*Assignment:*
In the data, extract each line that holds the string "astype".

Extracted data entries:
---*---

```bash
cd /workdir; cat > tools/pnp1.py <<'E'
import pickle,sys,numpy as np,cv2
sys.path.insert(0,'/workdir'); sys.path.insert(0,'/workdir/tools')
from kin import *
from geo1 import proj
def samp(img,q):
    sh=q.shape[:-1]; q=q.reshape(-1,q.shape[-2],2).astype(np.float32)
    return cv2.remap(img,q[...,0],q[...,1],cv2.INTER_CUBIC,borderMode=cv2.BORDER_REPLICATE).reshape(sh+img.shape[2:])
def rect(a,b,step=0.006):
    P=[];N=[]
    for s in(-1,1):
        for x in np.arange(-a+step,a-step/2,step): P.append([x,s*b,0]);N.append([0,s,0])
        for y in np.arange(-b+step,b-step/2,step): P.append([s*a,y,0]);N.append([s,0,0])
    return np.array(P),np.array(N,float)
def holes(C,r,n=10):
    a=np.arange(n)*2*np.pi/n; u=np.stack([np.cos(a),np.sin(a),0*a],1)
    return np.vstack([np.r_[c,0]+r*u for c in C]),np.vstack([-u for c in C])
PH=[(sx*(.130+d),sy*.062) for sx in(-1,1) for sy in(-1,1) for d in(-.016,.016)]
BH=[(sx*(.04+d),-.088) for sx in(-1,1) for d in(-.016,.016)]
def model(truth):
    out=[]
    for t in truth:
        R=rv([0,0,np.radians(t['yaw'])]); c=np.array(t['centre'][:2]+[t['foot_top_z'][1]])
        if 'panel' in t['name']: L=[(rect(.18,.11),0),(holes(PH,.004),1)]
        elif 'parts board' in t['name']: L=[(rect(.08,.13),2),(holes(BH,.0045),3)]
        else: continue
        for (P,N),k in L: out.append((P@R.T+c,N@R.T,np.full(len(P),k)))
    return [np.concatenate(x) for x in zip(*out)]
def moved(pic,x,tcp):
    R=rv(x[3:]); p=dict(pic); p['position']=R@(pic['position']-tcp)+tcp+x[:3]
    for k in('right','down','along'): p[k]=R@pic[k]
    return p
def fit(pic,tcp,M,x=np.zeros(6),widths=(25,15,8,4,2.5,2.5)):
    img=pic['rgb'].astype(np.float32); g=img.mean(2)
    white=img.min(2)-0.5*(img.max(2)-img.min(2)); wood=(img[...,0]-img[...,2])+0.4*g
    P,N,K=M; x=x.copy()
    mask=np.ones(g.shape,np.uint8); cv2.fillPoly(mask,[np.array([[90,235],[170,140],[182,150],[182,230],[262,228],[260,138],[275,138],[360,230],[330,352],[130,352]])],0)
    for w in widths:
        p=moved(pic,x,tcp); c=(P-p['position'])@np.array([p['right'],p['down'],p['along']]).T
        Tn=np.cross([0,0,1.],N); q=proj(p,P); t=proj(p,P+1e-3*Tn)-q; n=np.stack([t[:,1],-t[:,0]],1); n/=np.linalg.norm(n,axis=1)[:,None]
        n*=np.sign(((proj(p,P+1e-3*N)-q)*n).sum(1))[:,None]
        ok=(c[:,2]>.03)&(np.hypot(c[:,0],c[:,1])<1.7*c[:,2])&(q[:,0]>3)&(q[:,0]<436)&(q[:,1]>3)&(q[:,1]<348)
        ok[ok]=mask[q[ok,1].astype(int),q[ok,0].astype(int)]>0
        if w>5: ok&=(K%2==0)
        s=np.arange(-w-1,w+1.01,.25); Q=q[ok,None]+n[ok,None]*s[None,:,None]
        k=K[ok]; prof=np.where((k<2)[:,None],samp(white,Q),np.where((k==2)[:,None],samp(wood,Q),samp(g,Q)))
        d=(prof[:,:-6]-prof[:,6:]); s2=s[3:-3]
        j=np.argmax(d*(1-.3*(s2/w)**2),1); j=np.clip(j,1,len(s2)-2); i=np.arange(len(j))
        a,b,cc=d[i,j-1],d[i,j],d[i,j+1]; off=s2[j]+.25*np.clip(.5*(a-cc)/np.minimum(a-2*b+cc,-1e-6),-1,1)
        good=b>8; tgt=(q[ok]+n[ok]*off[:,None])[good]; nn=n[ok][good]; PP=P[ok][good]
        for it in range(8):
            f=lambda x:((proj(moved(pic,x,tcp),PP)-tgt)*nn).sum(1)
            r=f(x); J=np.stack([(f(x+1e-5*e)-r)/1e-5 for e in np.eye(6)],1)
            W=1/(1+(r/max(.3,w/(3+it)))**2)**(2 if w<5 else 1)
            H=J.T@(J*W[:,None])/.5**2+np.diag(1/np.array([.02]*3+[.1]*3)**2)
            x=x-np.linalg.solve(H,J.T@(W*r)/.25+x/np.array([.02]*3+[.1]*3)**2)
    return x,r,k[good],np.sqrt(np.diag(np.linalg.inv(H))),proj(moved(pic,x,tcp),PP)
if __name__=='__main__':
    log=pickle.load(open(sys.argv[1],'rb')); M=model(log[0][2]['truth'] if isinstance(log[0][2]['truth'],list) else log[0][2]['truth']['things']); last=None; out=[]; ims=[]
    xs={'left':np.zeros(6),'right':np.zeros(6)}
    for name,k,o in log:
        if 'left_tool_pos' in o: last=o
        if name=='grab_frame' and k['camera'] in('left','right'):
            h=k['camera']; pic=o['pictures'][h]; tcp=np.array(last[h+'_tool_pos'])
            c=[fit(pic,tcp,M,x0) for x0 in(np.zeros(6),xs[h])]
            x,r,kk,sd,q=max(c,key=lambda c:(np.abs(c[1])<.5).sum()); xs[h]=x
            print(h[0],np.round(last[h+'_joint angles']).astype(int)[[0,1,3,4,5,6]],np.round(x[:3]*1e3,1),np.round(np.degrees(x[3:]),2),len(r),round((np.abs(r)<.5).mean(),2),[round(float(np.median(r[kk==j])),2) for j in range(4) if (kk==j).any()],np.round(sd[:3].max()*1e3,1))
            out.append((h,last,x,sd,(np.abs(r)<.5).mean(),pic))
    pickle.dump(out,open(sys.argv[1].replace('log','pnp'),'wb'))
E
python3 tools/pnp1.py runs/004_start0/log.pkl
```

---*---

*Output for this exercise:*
    sh=q.shape[:-1]; q=q.reshape(-1,q.shape[-2],2).astype(np.float32)
    img=pic['rgb'].astype(np.float32); g=img.mean(2)
        ok[ok]=mask[q[ok,1].astype(int),q[ok,0].astype(int)]>0
            print(h[0],np.round(last[h+'_joint angles']).astype(int)[[0,1,3,4,5,6]],np.round(x[:3]*1e3,1),np.round(np.degrees(x[3:]),2),len(r),round((np.abs(r)<.5).mean(),2),[round(float(np.median(r[kk==j])),2) for j in range(4) if (kk==j).any()],np.round(sd[:3].max()*1e3,1))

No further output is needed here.